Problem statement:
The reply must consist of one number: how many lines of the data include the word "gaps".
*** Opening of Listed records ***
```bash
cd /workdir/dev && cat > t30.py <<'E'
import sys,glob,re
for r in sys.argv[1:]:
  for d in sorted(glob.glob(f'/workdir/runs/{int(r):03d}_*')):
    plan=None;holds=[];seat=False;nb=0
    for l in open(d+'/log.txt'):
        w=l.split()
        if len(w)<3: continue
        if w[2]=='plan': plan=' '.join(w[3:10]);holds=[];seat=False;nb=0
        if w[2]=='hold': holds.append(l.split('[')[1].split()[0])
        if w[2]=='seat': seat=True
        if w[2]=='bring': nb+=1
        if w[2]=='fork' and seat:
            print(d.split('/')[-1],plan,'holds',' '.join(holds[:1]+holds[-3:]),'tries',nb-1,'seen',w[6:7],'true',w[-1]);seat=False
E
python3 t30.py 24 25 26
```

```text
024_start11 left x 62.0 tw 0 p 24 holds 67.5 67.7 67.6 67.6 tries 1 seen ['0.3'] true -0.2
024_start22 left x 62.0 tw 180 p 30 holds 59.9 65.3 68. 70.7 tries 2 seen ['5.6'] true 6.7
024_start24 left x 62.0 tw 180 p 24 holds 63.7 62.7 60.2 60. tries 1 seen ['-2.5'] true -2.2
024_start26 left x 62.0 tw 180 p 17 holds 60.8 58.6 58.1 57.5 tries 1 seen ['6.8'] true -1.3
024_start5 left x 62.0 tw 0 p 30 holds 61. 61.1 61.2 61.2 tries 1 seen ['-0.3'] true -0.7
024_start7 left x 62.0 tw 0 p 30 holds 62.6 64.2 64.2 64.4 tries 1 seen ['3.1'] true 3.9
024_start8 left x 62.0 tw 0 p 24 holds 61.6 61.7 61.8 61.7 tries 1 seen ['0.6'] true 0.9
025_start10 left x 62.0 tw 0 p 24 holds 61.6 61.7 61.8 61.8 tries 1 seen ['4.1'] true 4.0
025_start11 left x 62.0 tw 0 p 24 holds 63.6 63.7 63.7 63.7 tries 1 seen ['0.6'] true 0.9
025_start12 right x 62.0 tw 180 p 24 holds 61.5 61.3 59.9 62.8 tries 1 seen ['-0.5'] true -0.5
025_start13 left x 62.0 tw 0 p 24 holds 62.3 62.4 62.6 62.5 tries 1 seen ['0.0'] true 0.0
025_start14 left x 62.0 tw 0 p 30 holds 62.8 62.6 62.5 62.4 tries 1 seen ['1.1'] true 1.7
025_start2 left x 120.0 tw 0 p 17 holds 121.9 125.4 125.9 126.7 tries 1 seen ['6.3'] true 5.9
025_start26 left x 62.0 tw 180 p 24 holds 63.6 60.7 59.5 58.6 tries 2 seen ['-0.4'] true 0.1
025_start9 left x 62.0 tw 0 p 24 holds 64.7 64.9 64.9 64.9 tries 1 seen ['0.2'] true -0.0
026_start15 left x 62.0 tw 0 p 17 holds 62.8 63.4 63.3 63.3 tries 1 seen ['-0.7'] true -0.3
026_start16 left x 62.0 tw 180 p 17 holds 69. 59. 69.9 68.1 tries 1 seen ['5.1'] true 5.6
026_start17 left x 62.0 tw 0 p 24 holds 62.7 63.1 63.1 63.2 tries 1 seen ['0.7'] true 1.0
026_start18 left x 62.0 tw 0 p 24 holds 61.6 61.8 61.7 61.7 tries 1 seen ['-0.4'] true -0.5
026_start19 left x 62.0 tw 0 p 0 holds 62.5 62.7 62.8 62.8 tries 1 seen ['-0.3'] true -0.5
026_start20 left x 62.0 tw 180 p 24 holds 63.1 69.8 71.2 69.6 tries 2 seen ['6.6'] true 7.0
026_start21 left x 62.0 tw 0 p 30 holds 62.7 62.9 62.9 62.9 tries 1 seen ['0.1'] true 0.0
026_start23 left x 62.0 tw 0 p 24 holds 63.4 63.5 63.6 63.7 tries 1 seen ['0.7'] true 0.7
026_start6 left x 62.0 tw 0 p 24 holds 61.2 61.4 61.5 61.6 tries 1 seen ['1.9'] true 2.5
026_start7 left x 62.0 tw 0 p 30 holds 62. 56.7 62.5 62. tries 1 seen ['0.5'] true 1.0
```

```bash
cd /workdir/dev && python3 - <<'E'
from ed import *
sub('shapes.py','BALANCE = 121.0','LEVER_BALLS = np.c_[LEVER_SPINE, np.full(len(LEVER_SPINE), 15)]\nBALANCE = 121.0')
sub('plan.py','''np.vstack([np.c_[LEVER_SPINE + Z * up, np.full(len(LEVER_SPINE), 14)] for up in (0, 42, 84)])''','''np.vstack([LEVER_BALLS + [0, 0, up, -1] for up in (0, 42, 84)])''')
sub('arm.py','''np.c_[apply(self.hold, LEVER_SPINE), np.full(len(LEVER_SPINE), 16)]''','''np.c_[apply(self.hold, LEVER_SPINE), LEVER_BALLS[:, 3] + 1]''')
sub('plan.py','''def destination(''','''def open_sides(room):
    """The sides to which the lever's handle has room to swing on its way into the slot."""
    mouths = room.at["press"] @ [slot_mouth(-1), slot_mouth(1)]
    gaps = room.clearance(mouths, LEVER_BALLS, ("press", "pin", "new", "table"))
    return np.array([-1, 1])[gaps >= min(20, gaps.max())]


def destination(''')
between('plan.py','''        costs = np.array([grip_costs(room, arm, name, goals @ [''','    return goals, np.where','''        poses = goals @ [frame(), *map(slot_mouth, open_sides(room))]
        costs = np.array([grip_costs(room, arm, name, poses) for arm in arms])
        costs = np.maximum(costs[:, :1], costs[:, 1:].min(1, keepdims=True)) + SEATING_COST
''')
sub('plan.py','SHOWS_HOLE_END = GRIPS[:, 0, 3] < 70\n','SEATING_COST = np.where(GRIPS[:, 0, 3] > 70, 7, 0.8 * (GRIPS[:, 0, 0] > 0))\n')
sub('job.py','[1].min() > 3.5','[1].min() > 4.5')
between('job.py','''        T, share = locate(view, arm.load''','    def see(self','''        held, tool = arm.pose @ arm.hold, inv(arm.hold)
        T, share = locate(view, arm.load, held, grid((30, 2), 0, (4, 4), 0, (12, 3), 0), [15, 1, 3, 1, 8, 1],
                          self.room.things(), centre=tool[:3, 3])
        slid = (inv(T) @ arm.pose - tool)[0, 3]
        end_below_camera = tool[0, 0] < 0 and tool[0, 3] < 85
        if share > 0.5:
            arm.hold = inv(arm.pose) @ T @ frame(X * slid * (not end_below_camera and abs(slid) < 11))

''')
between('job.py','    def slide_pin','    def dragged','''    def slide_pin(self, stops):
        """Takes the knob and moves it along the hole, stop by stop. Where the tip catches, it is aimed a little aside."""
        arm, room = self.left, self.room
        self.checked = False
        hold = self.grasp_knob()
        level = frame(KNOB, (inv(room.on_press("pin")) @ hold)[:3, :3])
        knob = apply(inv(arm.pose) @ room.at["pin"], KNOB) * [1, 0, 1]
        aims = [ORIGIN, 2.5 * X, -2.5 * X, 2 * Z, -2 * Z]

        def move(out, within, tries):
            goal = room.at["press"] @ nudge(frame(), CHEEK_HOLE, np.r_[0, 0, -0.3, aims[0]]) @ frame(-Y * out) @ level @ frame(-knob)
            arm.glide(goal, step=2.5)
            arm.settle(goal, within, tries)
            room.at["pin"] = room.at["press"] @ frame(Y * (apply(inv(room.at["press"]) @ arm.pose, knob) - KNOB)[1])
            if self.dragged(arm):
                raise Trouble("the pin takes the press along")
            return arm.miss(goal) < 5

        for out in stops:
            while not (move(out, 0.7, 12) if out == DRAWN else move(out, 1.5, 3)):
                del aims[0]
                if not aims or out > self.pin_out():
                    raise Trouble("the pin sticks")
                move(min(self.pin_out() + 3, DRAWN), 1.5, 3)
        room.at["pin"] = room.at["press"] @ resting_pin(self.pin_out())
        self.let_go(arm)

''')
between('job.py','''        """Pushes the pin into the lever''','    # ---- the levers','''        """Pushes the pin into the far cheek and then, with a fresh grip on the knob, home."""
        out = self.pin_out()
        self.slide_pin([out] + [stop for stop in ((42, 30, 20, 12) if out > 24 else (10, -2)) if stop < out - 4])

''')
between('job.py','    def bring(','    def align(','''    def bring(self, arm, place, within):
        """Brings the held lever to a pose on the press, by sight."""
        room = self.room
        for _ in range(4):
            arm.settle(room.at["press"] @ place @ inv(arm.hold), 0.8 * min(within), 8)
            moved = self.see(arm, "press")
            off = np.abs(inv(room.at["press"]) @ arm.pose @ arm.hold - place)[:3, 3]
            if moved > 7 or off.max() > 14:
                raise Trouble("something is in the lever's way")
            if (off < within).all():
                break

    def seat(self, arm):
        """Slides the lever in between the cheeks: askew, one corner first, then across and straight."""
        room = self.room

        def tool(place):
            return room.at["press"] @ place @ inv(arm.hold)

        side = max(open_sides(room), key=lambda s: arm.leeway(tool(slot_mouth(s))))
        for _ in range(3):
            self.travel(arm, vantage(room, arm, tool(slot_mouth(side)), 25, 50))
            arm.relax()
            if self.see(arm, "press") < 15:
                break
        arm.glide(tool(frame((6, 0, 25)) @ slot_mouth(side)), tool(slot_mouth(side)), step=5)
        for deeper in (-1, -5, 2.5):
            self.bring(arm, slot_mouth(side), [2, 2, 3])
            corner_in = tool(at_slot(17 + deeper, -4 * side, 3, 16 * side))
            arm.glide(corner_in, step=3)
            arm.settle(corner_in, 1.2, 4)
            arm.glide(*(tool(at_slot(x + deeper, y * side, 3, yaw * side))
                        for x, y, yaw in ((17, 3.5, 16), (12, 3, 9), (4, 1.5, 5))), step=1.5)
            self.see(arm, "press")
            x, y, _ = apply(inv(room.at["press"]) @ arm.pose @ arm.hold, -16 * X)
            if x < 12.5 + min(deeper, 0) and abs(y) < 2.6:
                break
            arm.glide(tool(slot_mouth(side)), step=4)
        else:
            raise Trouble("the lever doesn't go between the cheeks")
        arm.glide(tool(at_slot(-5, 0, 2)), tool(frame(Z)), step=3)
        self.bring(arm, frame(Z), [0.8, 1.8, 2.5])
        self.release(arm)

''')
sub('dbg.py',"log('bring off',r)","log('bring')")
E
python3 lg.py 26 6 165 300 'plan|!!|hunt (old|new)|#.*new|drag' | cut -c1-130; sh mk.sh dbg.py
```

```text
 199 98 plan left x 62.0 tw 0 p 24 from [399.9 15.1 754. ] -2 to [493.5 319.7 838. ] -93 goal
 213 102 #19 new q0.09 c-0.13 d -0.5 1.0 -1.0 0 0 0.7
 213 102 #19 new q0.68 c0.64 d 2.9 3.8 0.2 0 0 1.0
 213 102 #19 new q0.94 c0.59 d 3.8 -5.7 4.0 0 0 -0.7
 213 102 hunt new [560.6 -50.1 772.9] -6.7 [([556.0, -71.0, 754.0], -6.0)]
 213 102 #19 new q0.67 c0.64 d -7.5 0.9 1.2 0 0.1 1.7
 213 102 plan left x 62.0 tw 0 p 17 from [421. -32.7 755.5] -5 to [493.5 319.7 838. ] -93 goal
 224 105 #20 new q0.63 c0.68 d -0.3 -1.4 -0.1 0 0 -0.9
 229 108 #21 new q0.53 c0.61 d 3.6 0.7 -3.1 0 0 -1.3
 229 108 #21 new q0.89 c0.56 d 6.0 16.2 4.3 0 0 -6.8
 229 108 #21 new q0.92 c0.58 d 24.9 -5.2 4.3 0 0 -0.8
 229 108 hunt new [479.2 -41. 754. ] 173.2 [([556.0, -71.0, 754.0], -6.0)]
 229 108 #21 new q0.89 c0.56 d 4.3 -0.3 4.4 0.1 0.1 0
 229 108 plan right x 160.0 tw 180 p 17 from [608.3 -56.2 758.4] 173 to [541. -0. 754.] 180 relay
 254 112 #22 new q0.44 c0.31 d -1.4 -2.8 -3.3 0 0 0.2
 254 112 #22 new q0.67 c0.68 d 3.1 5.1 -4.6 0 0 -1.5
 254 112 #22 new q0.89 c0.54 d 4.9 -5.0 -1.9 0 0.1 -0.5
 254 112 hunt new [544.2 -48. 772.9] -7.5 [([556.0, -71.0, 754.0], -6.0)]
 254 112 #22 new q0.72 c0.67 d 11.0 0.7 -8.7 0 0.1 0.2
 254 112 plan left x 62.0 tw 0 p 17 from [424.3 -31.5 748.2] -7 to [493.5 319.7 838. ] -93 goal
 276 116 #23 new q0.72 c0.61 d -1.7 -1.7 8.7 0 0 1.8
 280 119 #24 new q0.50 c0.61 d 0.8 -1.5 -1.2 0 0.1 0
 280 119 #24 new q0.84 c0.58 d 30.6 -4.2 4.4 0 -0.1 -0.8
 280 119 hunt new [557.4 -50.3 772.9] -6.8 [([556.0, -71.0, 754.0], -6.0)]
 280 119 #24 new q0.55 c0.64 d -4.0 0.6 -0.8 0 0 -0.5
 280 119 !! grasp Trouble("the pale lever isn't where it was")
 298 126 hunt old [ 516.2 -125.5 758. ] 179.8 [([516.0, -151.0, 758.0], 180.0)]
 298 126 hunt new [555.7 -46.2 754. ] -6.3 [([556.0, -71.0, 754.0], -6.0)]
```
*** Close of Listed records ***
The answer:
2